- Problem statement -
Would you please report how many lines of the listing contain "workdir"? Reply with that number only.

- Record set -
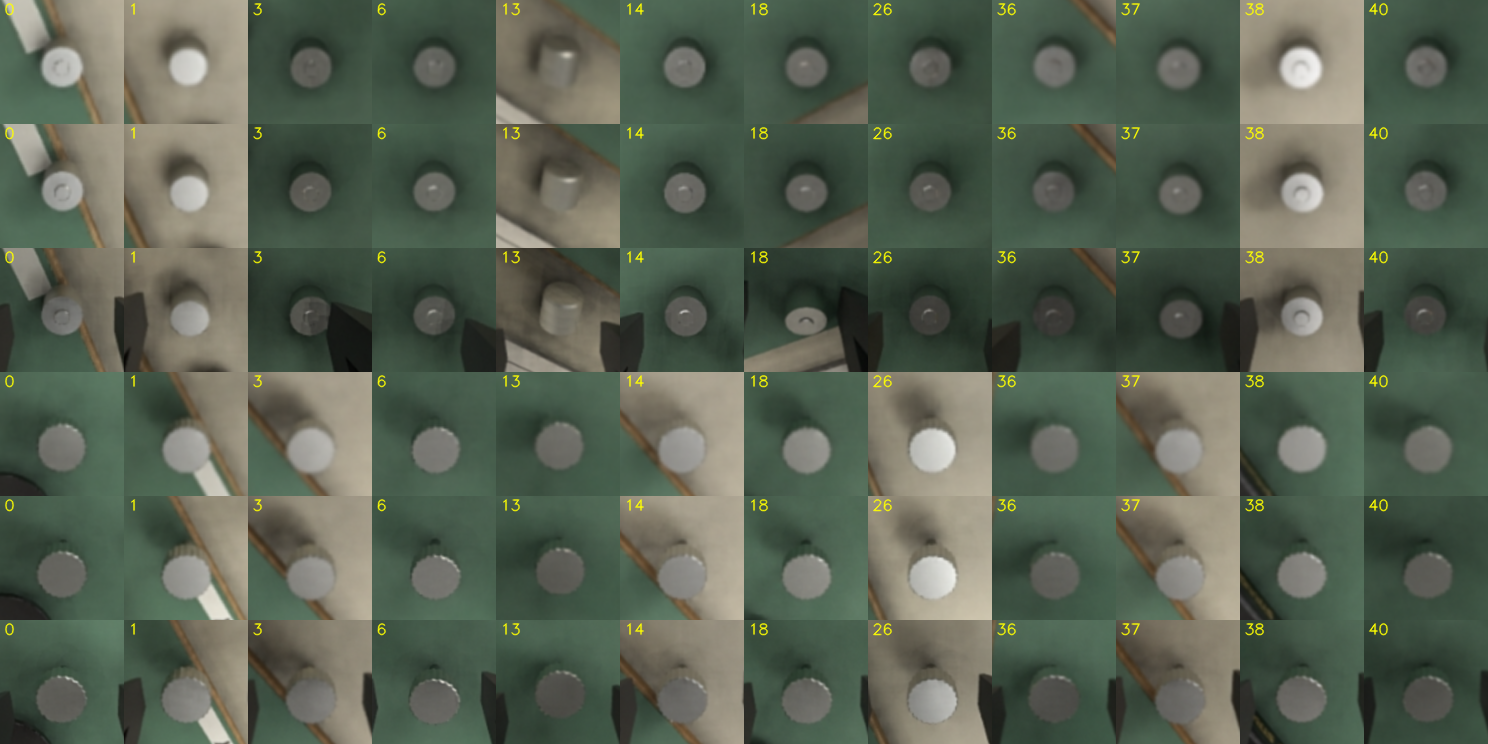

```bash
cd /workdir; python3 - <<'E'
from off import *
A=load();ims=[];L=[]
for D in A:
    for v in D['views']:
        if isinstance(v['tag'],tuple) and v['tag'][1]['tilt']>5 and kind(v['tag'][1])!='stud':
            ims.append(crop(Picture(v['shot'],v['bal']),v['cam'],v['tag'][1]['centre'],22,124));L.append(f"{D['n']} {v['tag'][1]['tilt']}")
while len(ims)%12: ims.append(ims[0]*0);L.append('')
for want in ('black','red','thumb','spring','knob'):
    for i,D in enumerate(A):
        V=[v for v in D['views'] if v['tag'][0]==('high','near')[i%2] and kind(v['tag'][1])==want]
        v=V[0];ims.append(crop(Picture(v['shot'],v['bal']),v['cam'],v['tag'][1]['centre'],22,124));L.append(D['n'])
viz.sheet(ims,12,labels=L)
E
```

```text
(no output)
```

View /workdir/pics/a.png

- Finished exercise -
2